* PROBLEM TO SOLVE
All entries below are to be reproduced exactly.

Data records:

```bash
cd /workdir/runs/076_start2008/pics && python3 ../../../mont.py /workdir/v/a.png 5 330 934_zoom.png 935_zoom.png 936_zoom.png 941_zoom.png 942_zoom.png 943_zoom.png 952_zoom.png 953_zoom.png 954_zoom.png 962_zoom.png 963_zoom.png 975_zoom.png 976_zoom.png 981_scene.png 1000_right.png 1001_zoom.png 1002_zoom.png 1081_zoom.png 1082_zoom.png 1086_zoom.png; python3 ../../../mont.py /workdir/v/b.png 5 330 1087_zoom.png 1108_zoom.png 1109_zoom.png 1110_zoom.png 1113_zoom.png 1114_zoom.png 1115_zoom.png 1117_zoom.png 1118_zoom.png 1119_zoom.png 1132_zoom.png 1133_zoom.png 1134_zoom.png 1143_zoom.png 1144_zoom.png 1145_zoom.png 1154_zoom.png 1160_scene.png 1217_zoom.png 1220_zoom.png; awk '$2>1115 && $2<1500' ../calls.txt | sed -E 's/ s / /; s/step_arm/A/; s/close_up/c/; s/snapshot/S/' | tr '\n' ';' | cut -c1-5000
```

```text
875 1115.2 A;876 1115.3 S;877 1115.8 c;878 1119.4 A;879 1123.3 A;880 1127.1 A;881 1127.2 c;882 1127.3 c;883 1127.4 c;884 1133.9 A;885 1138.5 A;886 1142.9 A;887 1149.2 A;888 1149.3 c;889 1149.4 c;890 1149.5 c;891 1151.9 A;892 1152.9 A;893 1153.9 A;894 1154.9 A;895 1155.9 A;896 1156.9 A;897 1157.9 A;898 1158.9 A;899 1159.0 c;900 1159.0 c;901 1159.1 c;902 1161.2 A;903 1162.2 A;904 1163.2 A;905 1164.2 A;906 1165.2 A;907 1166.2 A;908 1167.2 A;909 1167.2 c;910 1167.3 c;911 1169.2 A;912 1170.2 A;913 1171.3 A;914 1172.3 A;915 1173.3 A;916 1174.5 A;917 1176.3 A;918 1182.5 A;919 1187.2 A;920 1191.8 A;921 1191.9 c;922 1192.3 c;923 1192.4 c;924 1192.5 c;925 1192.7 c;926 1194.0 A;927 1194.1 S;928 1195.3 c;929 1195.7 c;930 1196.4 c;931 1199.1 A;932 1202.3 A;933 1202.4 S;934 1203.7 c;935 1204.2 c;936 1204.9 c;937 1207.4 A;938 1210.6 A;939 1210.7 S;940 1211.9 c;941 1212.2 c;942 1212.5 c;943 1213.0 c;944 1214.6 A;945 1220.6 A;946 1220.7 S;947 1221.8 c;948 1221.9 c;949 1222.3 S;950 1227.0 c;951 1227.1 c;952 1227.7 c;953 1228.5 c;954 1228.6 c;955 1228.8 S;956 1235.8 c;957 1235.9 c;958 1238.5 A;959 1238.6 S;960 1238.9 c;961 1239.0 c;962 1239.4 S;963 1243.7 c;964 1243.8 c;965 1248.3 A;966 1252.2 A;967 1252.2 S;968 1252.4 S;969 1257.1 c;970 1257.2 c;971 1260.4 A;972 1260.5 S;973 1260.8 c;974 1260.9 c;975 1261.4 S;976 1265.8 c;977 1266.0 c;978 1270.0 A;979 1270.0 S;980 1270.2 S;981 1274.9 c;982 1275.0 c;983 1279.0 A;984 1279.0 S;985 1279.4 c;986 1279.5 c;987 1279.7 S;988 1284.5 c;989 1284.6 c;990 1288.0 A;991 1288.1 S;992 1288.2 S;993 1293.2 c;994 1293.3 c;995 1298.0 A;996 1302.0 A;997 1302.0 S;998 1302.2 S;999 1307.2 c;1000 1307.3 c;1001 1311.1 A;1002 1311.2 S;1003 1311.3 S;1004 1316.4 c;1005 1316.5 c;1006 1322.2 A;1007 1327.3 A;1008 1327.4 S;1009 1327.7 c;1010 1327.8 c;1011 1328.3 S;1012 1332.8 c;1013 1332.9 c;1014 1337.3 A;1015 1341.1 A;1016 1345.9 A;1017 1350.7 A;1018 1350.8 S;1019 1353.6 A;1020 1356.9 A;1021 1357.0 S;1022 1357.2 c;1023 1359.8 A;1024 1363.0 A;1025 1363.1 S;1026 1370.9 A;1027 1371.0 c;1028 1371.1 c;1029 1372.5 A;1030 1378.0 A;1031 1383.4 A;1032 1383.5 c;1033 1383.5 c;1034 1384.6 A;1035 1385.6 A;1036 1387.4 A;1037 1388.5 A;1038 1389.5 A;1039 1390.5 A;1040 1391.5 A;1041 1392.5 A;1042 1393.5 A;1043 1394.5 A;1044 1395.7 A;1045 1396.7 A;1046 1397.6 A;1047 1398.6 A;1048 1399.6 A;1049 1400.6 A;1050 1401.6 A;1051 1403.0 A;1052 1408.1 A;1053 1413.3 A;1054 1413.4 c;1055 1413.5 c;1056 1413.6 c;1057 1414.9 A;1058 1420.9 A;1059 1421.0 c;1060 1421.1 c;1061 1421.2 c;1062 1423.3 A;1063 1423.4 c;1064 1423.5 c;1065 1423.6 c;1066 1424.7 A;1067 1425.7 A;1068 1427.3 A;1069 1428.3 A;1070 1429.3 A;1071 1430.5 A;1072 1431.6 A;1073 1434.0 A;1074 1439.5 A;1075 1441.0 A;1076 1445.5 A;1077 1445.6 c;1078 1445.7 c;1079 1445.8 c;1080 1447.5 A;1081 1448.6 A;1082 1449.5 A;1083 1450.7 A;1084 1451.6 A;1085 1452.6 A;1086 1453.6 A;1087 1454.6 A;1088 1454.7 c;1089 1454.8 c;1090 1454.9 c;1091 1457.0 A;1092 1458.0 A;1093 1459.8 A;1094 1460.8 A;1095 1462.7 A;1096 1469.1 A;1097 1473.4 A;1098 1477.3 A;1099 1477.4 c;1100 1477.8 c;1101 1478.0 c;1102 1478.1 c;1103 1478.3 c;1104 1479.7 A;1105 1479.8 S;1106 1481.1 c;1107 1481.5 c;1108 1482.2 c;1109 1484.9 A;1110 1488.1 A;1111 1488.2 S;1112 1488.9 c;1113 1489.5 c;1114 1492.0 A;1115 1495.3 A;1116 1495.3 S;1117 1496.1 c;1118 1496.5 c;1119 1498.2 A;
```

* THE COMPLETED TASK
```bash
cd /workdir/runs/076_start2008/pics && python3 ../../../mont.py /workdir/v/a.png 5 330 934_zoom.png 935_zoom.png 936_zoom.png 941_zoom.png 942_zoom.png 943_zoom.png 952_zoom.png 953_zoom.png 954_zoom.png 962_zoom.png 963_zoom.png 975_zoom.png 976_zoom.png 981_scene.png 1000_right.png 1001_zoom.png 1002_zoom.png 1081_zoom.png 1082_zoom.png 1086_zoom.png; python3 ../../../mont.py /workdir/v/b.png 5 330 1087_zoom.png 1108_zoom.png 1109_zoom.png 1110_zoom.png 1113_zoom.png 1114_zoom.png 1115_zoom.png 1117_zoom.png 1118_zoom.png 1119_zoom.png 1132_zoom.png 1133_zoom.png 1134_zoom.png 1143_zoom.png 1144_zoom.png 1145_zoom.png 1154_zoom.png 1160_scene.png 1217_zoom.png 1220_zoom.png; awk '$2>1115 && $2<1500' ../calls.txt | sed -E 's/ s / /; s/step_arm/A/; s/close_up/c/; s/snapshot/S/' | tr '\n' ';' | cut -c1-5000
```

```text
875 1115.2 A;876 1115.3 S;877 1115.8 c;878 1119.4 A;879 1123.3 A;880 1127.1 A;881 1127.2 c;882 1127.3 c;883 1127.4 c;884 1133.9 A;885 1138.5 A;886 1142.9 A;887 1149.2 A;888 1149.3 c;889 1149.4 c;890 1149.5 c;891 1151.9 A;892 1152.9 A;893 1153.9 A;894 1154.9 A;895 1155.9 A;896 1156.9 A;897 1157.9 A;898 1158.9 A;899 1159.0 c;900 1159.0 c;901 1159.1 c;902 1161.2 A;903 1162.2 A;904 1163.2 A;905 1164.2 A;906 1165.2 A;907 1166.2 A;908 1167.2 A;909 1167.2 c;910 1167.3 c;911 1169.2 A;912 1170.2 A;913 1171.3 A;914 1172.3 A;915 1173.3 A;916 1174.5 A;917 1176.3 A;918 1182.5 A;919 1187.2 A;920 1191.8 A;921 1191.9 c;922 1192.3 c;923 1192.4 c;924 1192.5 c;925 1192.7 c;926 1194.0 A;927 1194.1 S;928 1195.3 c;929 1195.7 c;930 1196.4 c;931 1199.1 A;932 1202.3 A;933 1202.4 S;934 1203.7 c;935 1204.2 c;936 1204.9 c;937 1207.4 A;938 1210.6 A;939 1210.7 S;940 1211.9 c;941 1212.2 c;942 1212.5 c;943 1213.0 c;944 1214.6 A;945 1220.6 A;946 1220.7 S;947 1221.8 c;948 1221.9 c;949 1222.3 S;950 1227.0 c;951 1227.1 c;952 1227.7 c;953 1228.5 c;954 1228.6 c;955 1228.8 S;956 1235.8 c;957 1235.9 c;958 1238.5 A;959 1238.6 S;960 1238.9 c;961 1239.0 c;962 1239.4 S;963 1243.7 c;964 1243.8 c;965 1248.3 A;966 1252.2 A;967 1252.2 S;968 1252.4 S;969 1257.1 c;970 1257.2 c;971 1260.4 A;972 1260.5 S;973 1260.8 c;974 1260.9 c;975 1261.4 S;976 1265.8 c;977 1266.0 c;978 1270.0 A;979 1270.0 S;980 1270.2 S;981 1274.9 c;982 1275.0 c;983 1279.0 A;984 1279.0 S;985 1279.4 c;986 1279.5 c;987 1279.7 S;988 1284.5 c;989 1284.6 c;990 1288.0 A;991 1288.1 S;992 1288.2 S;993 1293.2 c;994 1293.3 c;995 1298.0 A;996 1302.0 A;997 1302.0 S;998 1302.2 S;999 1307.2 c;1000 1307.3 c;1001 1311.1 A;1002 1311.2 S;1003 1311.3 S;1004 1316.4 c;1005 1316.5 c;1006 1322.2 A;1007 1327.3 A;1008 1327.4 S;1009 1327.7 c;1010 1327.8 c;1011 1328.3 S;1012 1332.8 c;1013 1332.9 c;1014 1337.3 A;1015 1341.1 A;1016 1345.9 A;1017 1350.7 A;1018 1350.8 S;1019 1353.6 A;1020 1356.9 A;1021 1357.0 S;1022 1357.2 c;1023 1359.8 A;1024 1363.0 A;1025 1363.1 S;1026 1370.9 A;1027 1371.0 c;1028 1371.1 c;1029 1372.5 A;1030 1378.0 A;1031 1383.4 A;1032 1383.5 c;1033 1383.5 c;1034 1384.6 A;1035 1385.6 A;1036 1387.4 A;1037 1388.5 A;1038 1389.5 A;1039 1390.5 A;1040 1391.5 A;1041 1392.5 A;1042 1393.5 A;1043 1394.5 A;1044 1395.7 A;1045 1396.7 A;1046 1397.6 A;1047 1398.6 A;1048 1399.6 A;1049 1400.6 A;1050 1401.6 A;1051 1403.0 A;1052 1408.1 A;1053 1413.3 A;1054 1413.4 c;1055 1413.5 c;1056 1413.6 c;1057 1414.9 A;1058 1420.9 A;1059 1421.0 c;1060 1421.1 c;1061 1421.2 c;1062 1423.3 A;1063 1423.4 c;1064 1423.5 c;1065 1423.6 c;1066 1424.7 A;1067 1425.7 A;1068 1427.3 A;1069 1428.3 A;1070 1429.3 A;1071 1430.5 A;1072 1431.6 A;1073 1434.0 A;1074 1439.5 A;1075 1441.0 A;1076 1445.5 A;1077 1445.6 c;1078 1445.7 c;1079 1445.8 c;1080 1447.5 A;1081 1448.6 A;1082 1449.5 A;1083 1450.7 A;1084 1451.6 A;1085 1452.6 A;1086 1453.6 A;1087 1454.6 A;1088 1454.7 c;1089 1454.8 c;1090 1454.9 c;1091 1457.0 A;1092 1458.0 A;1093 1459.8 A;1094 1460.8 A;1095 1462.7 A;1096 1469.1 A;1097 1473.4 A;1098 1477.3 A;1099 1477.4 c;1100 1477.8 c;1101 1478.0 c;1102 1478.1 c;1103 1478.3 c;1104 1479.7 A;1105 1479.8 S;1106 1481.1 c;1107 1481.5 c;1108 1482.2 c;1109 1484.9 A;1110 1488.1 A;1111 1488.2 S;1112 1488.9 c;1113 1489.5 c;1114 1492.0 A;1115 1495.3 A;1116 1495.3 S;1117 1496.1 c;1118 1496.5 c;1119 1498.2 A;
```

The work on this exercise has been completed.